Bonding goats dam raised and bottle babies
Ok I have a question about trying to bond with your pack goats. Bottle babies are the way to go IMHO, but  I have not seen or heard of people bottle feeding a dam raised goat. Is it not possible to do both let baby feed off mom and bottle feed once or twice a day.
Seems like that would be the best of both worlds. Has anyone done both and been successful?
I tried a hybrid bottle/dam approach early on and it was a dismal failure. I never attempted it again. It just made the kids angry because they weren't hungry enough to want to take a bottle, and me shoving it in their face and mouth just made them upset. I once bought a couple of two-week-old bottle kids and I was able to feed them bottles or put them on a willing dam until they got to the point that they preferred the dam (they nearly always prefer a real teat to a rubber one). In the end it didn't make any difference. My dam-raised kids are so bonded and attached to humans that you can't tell they weren't bottle raised except that instead of begging for food, they beg to be petted and held.
I've had both bottle raised and dam raised. My experience was exactly like Nanno. My kids just preferred their momma over a rubber nipple.
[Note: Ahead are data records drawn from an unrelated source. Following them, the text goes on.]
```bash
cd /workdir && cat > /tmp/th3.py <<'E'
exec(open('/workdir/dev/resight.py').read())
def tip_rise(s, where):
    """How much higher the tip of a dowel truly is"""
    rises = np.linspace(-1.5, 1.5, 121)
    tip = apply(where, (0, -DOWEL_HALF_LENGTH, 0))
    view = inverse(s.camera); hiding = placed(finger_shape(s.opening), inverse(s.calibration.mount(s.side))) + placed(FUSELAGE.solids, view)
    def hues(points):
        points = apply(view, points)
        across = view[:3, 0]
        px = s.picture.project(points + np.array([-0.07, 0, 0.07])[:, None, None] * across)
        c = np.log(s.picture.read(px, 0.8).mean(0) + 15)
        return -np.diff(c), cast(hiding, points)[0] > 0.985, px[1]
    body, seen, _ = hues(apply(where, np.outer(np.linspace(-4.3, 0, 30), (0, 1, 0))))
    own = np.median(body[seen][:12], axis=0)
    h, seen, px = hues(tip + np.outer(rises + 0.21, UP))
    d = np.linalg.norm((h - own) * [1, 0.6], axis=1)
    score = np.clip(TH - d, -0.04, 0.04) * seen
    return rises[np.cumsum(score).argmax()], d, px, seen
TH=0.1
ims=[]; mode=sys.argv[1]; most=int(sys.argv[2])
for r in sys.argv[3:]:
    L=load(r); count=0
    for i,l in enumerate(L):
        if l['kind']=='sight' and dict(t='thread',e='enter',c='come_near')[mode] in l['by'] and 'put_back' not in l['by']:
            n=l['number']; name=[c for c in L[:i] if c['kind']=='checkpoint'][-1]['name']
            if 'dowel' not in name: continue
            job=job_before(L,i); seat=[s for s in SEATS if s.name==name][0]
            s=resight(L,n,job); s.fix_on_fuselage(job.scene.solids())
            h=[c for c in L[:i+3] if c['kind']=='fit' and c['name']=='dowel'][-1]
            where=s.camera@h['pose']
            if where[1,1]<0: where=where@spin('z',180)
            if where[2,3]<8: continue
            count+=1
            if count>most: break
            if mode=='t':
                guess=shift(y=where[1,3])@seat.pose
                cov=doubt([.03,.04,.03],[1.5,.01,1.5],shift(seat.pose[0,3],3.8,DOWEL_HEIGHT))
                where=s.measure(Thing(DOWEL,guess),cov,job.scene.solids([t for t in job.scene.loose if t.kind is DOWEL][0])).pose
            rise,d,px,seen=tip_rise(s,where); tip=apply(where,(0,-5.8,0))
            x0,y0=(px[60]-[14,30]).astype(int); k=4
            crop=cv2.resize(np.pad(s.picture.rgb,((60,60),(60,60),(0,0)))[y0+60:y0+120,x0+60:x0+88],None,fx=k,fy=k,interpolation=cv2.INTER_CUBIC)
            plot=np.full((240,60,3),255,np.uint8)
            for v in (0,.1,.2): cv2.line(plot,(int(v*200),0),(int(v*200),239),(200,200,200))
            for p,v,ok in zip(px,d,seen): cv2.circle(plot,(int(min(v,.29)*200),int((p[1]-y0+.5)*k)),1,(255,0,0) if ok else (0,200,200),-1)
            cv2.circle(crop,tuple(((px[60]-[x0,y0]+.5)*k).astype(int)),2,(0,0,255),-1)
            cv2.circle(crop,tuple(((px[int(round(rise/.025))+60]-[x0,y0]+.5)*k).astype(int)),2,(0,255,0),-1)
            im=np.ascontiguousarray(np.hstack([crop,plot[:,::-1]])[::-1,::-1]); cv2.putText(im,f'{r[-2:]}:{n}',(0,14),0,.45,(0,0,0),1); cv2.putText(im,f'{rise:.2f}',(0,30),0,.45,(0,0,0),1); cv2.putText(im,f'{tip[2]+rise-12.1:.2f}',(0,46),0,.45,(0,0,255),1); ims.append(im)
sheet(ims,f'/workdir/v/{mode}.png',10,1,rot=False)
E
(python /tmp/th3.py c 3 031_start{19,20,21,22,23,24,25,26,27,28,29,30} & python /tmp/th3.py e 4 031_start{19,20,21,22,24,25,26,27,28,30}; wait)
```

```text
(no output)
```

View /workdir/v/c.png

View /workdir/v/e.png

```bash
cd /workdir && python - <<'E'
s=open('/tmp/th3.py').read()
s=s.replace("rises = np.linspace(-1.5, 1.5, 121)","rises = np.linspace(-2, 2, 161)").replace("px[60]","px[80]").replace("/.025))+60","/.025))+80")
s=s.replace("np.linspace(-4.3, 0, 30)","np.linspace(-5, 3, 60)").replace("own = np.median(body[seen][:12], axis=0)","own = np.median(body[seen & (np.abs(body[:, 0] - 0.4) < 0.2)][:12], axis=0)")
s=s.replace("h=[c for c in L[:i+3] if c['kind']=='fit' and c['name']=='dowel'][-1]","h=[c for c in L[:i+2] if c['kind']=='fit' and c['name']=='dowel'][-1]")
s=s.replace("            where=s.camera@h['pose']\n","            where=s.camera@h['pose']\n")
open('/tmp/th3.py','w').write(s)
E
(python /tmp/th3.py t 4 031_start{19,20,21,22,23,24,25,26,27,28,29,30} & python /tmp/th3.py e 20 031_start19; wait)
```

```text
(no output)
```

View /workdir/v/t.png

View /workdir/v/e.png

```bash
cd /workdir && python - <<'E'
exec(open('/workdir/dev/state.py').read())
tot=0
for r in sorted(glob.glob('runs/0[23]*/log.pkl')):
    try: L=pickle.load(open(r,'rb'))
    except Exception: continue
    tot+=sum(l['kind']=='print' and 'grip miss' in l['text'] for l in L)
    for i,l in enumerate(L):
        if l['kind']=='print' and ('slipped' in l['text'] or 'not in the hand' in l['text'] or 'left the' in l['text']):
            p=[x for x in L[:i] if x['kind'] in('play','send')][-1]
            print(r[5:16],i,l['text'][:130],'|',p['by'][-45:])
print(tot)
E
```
I now only have dam raised babies. They are everybit as attached and bonded to me as my previous bottle babies. What I think is most important is spending a lot of with both the mom and babies taking them on walks, letting them out while I milk and just let them explore while you do chores.

My dam raised goats have everybit of a desire to follow me through the extremely rugged backcountry conditions I demand. They have all the heart and desire as my bottle raised boys. 

Bottle raised packgoats might have a slight edge over dam raised babies but from my experience its just too much work to bottle feed. Especially since I see no significant difference in their outcomes. I believe bucket bottle feeding is not the same as bottle feeding by hand.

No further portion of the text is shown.